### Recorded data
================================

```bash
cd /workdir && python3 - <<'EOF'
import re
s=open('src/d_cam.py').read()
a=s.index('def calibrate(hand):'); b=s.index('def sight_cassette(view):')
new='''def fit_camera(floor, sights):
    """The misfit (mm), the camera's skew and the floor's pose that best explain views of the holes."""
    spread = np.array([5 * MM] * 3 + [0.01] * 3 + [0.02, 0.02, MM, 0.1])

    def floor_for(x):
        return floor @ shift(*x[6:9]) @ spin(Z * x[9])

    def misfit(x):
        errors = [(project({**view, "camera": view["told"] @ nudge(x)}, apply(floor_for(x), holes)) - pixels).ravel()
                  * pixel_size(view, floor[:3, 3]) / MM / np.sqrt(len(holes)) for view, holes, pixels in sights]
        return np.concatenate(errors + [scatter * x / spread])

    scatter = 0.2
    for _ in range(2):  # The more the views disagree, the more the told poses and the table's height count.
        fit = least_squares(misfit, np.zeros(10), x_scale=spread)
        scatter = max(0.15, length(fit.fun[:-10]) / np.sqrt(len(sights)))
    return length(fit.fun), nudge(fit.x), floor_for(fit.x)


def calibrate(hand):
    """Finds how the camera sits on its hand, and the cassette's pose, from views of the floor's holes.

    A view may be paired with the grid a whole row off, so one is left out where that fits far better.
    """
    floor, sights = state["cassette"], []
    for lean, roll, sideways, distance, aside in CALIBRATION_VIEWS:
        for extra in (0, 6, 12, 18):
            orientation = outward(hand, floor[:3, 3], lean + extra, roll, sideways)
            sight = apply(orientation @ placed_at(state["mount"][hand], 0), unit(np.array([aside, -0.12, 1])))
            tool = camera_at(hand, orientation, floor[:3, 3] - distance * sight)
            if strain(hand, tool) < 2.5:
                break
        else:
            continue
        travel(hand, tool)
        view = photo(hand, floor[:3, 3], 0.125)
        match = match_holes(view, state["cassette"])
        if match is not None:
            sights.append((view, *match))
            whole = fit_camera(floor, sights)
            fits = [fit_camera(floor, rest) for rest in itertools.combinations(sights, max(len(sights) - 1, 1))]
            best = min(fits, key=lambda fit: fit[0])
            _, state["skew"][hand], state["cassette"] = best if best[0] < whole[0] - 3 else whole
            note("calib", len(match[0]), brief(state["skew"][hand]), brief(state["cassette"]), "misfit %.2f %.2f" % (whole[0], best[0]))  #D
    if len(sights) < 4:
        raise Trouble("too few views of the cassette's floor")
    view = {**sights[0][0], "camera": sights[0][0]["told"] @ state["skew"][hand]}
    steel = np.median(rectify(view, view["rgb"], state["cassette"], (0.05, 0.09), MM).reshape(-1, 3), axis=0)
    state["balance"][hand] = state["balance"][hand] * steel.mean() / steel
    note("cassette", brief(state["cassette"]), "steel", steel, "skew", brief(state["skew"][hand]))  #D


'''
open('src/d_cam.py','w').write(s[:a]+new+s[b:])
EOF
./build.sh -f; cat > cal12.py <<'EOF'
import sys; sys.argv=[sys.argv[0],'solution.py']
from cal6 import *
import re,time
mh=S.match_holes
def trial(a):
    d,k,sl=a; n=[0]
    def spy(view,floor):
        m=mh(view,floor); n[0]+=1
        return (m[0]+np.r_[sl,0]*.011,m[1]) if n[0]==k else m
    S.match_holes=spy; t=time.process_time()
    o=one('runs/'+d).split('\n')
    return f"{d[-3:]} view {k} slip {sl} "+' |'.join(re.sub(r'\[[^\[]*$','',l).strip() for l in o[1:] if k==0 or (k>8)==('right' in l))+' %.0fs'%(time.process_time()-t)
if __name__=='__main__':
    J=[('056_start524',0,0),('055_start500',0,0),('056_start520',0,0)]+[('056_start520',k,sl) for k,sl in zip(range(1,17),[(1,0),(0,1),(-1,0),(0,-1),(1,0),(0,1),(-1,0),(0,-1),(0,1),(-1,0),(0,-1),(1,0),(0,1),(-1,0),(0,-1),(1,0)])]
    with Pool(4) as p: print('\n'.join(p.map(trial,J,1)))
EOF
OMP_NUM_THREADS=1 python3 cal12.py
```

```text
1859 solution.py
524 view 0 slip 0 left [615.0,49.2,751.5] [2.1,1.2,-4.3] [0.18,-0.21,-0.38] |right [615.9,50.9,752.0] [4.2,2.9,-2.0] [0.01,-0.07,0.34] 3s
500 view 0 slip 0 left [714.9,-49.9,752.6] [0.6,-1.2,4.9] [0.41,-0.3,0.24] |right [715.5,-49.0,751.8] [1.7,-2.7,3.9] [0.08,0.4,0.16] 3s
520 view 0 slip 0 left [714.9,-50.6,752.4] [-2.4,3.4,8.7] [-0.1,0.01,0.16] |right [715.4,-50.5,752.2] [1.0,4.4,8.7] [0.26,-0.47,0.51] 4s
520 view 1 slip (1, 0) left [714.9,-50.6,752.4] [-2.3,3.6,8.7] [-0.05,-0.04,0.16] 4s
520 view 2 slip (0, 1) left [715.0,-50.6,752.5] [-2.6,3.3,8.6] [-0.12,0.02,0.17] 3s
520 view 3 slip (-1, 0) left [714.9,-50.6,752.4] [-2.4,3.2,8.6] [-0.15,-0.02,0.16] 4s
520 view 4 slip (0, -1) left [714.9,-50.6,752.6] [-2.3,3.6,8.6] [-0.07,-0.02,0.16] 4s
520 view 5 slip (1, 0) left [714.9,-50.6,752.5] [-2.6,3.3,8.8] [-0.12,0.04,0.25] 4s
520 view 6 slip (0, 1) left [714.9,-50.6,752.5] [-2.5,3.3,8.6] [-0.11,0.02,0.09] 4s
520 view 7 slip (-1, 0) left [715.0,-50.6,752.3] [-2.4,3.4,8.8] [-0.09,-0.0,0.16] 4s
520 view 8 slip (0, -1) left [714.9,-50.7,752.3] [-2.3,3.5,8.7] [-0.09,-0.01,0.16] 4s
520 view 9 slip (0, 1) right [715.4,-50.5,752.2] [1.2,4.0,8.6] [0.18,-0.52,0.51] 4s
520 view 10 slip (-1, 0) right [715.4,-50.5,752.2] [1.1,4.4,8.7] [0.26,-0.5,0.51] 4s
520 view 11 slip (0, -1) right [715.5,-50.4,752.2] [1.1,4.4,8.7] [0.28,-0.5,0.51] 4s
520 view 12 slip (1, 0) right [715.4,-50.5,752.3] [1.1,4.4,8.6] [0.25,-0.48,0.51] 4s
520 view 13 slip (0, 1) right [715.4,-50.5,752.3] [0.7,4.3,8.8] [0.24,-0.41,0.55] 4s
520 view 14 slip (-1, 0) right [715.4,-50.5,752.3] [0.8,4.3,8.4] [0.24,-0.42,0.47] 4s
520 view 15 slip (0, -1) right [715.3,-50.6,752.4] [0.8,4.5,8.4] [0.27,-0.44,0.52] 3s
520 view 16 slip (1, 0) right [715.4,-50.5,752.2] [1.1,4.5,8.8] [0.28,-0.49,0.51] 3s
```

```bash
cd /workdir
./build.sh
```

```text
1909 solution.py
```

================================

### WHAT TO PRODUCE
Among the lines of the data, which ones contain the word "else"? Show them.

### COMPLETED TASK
        else:
            _, state["skew"][hand], state["cassette"] = best if best[0] < whole[0] - 3 else whole
        return (m[0]+np.r_[sl,0]*.011,m[1]) if n[0]==k else m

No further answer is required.